Critique du volume manga
Publiée le Jeudi, 17 Juillet 2025
Pan éditorial boudé chez nous, le Teen’s Love a droit à une reconnaissance depuis peu dans nos étalages. Deux éditeurs ont particulièrement assumé ces récits : Meian avec sa collection Teens Love, mais aussi Taifu Comics et son label Cripsy Love. Ce dernier est d’ailleurs le premier à avoir lancé les hostilités avec une première fournée de titres. Parmi eux, See u on Friday, Baby violet de Hiro Eguchi, une mangaka spécialisée dans les œuvres érotiques à destination du lectorat féminin. Taifu semble faire d’elle l’une des premières égéries de sa collection puisque, outre les deux volumes de la courte série, l’éditeur a aussi publié son one-shot XXX Lecture. Une démarche d’autant plus appréciable que le premier tome, dont il est question dans cette chronique, se révèle particulièrement satisfaisant.
Sumire Mizuno est une employée de bureau dans la vingtaine qui excelle dans son domaine, mais qui s’avère peu sociable. Derrière cette facette sérieuse se cache une jeune femme complexée par sa virginité, qui l’exulte à travers un compte érotique anonyme sur les réseaux sociaux, par lesquels elle se présente sous son plus simple appareil via des photos aguicheuses. Par son travail, elle fait la connaissance de Shûji Murasaki, designer d’une société de lingerie dont les créations relèvent de la passion. Ce dernier a reconnu celle qui se cache derrière le compte coquin, et leur rencontre lui paraît providentielle. Prêt à garder le secret concernant les activités de Sumire, il ne lui demande qu’une chose : essayer ses prototypes de modèles. En contrepartie, la jeune femme a une demande : que Shûji fasse l’amour avec elle.
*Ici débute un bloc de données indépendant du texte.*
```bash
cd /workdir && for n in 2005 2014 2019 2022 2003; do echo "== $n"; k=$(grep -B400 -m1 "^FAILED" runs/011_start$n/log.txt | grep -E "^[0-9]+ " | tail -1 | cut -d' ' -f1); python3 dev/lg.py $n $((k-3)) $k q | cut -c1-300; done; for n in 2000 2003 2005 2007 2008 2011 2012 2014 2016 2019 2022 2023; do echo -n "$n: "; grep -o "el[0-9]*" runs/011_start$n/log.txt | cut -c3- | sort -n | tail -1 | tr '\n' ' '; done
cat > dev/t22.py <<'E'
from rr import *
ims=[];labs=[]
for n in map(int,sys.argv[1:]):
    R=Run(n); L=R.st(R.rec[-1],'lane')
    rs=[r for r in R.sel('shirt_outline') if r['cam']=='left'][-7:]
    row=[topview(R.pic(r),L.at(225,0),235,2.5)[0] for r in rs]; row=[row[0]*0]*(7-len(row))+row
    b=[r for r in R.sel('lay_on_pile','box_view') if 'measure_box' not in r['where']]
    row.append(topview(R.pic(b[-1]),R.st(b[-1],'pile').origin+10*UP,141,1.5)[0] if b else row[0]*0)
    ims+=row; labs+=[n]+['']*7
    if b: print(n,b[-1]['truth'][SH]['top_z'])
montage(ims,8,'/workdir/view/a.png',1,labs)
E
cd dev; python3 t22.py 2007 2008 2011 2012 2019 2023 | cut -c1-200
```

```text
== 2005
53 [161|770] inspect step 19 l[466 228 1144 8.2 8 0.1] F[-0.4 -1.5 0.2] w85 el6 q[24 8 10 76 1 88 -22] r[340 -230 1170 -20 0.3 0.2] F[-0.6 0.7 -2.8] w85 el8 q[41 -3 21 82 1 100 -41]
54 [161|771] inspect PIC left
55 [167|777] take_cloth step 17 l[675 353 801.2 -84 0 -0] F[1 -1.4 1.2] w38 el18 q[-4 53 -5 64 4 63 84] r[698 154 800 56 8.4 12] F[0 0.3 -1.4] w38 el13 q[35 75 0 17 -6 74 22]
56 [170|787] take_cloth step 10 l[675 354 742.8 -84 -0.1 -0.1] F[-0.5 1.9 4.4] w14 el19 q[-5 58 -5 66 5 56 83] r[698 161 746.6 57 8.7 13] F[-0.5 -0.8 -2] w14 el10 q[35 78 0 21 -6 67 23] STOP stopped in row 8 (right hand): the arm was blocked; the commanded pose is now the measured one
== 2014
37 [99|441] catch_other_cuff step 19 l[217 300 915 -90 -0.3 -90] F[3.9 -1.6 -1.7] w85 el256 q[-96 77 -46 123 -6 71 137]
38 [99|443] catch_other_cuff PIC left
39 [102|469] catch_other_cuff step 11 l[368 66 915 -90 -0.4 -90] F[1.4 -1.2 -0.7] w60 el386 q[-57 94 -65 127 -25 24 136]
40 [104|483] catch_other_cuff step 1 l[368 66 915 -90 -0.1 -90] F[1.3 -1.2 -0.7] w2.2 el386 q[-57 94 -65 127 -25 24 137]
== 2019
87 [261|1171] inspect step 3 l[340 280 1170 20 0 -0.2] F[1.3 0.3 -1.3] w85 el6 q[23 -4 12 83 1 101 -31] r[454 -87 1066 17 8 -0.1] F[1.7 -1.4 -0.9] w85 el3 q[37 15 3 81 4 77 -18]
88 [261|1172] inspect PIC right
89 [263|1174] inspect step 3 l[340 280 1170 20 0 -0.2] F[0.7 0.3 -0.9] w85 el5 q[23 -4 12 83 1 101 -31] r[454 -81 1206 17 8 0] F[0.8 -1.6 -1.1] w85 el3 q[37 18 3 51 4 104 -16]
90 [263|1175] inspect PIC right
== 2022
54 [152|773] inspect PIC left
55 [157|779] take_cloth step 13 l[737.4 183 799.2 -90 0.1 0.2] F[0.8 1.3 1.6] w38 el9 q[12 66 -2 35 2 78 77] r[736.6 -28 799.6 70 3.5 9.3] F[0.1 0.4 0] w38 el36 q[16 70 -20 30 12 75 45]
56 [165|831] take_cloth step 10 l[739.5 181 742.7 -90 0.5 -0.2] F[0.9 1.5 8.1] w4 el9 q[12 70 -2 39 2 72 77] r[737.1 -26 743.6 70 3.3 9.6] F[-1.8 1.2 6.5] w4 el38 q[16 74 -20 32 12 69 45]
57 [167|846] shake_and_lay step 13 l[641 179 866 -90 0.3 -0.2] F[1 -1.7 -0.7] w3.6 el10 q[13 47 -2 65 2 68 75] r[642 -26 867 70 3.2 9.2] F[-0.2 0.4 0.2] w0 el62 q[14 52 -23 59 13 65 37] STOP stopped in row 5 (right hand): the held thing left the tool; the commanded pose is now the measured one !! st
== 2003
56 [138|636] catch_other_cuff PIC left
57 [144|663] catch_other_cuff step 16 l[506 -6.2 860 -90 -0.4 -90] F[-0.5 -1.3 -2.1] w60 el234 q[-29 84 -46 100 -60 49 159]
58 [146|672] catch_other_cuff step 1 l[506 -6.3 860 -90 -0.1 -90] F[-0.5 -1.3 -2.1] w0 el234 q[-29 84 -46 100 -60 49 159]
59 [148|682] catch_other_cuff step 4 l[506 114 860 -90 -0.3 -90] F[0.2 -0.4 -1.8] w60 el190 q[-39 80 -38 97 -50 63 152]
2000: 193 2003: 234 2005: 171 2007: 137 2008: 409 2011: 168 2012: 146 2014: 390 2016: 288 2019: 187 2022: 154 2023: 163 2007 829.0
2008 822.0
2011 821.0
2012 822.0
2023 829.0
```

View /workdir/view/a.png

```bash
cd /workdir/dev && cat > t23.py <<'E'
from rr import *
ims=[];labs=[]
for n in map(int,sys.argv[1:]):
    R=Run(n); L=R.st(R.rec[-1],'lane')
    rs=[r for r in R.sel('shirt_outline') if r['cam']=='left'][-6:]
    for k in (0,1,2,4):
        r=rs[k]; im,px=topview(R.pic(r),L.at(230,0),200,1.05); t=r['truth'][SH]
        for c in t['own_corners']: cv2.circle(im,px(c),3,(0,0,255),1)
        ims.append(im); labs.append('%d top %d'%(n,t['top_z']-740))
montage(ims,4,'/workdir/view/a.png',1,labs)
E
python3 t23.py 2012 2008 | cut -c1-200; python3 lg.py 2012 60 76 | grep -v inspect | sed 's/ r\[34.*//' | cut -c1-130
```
Exclusivement centrée sur ses deux protagonistes, l’histoire narrée par Hiro Eguchi sait parfaitement traiter ses sujets de prédilections, et par conséquent la psychologie des deux figures concernées. D’un côté, une Sumire complexée par sa virginité et, de l’autre, Shûji peine à trouver l’assurance pour honorer ses rêves de stylisme en lingerie. Ce premier tome est en réalité un opus autosuffisant qui aborde les dilemmes de ces personnages tout en croquant habilement leur relation. De leur rencontre à la dernière page, c’est leur histoire et leurs évolutions côte à côte qui nous sont dépeintes dans un rythme rondement mené qui sait enchaîner les quiproquos, situations torrides et progressions des sentiments des protagonistes.
La subtilité du récit vient aussi de l’importance de la lingerie féminine en toile de fond. Loin de seulement habiller l’érotisme de l’ouvrage, elle pousse de vrais questionnements sur la vision que peut avoir la gent masculine sur ces vêtements en opposition avec le côté pratique mis en relief par l’écriture féminine de l’intrigue. C’est non seulement charmant en termes d’esthétique, mais aussi pertinent sur le plan narratif.
Puis, il est indéniable que le trait expressif et anguleux de la mangaka donne un cachet tout particulier aux scènes de rapports charnels. Puisque l’on découvre véritable ce pan du manga sous son appellation Teen’s Love, il convient de noter que les séquences sont explicites, et que l’œuvre n’est donc pas à mettre entre toutes les mains. Pour dépeindre son érotisme, l’autrice sait utiliser les tempéraments de ses protagonistes, y ajouter l’élégance de la lingerie et raconter de véritables échanges humains dans chaque rapport. Un équilibre d’autant plus présent qu’il est découpé en une progression à base de préliminaires, donnant une sorte de schéma narratif à cette relation charnelle qui se développe entre Sumire et Shûji. Si le trait de Hiro Eguchi ne va pas forcément convenir à toutes et à tous (mais que votre serviteur a adoré), ce que la portée explicite de l’ouvrage raconte est particulièrement prenant.
Il en résulte un opus vraiment convaincant, porté par des personnages attachants et ponctué de moult petites subtilités, pour l’une des premières approches frontales du Teens’ Love par les éditions Taifu. On n’évite pas certains écueils tels que des quiproquos un poil grossiers, mais le reste du tome est suffisamment bon pour qu’on n’y prête guère attention. Si l’ouvrage se suffit à lui-même, on est quand même enthousiastes à l’idée de retrouver les deux protagonistes dans un deuxième opus sous-titré « Re:play ».